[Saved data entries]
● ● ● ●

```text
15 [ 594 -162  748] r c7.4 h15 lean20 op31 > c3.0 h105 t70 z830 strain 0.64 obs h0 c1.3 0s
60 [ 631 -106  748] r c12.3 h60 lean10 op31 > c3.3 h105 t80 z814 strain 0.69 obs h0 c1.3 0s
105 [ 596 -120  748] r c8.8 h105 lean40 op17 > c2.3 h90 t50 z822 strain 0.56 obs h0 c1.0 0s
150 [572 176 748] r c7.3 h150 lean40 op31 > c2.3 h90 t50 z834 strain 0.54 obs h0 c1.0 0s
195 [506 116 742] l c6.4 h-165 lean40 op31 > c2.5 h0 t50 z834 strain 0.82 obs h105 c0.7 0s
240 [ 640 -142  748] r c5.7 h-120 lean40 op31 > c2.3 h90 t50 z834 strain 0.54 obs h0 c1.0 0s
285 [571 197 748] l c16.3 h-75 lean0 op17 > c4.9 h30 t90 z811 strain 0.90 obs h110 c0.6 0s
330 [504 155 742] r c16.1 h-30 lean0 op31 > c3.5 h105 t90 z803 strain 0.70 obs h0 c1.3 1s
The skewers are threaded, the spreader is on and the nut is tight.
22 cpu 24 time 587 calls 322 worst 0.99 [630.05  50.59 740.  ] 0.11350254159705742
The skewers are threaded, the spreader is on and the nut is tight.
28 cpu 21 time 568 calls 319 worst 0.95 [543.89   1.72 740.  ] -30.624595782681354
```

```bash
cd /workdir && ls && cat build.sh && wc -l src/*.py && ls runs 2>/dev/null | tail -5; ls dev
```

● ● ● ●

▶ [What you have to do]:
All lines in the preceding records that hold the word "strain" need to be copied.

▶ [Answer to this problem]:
15 [ 594 -162  748] r c7.4 h15 lean20 op31 > c3.0 h105 t70 z830 strain 0.64 obs h0 c1.3 0s
60 [ 631 -106  748] r c12.3 h60 lean10 op31 > c3.3 h105 t80 z814 strain 0.69 obs h0 c1.3 0s
105 [ 596 -120  748] r c8.8 h105 lean40 op17 > c2.3 h90 t50 z822 strain 0.56 obs h0 c1.0 0s
150 [572 176 748] r c7.3 h150 lean40 op31 > c2.3 h90 t50 z834 strain 0.54 obs h0 c1.0 0s
195 [506 116 742] l c6.4 h-165 lean40 op31 > c2.5 h0 t50 z834 strain 0.82 obs h105 c0.7 0s
240 [ 640 -142  748] r c5.7 h-120 lean40 op31 > c2.3 h90 t50 z834 strain 0.54 obs h0 c1.0 0s
285 [571 197 748] l c16.3 h-75 lean0 op17 > c4.9 h30 t90 z811 strain 0.90 obs h110 c0.6 0s
330 [504 155 742] r c16.1 h-30 lean0 op31 > c3.5 h105 t90 z803 strain 0.70 obs h0 c1.3 1s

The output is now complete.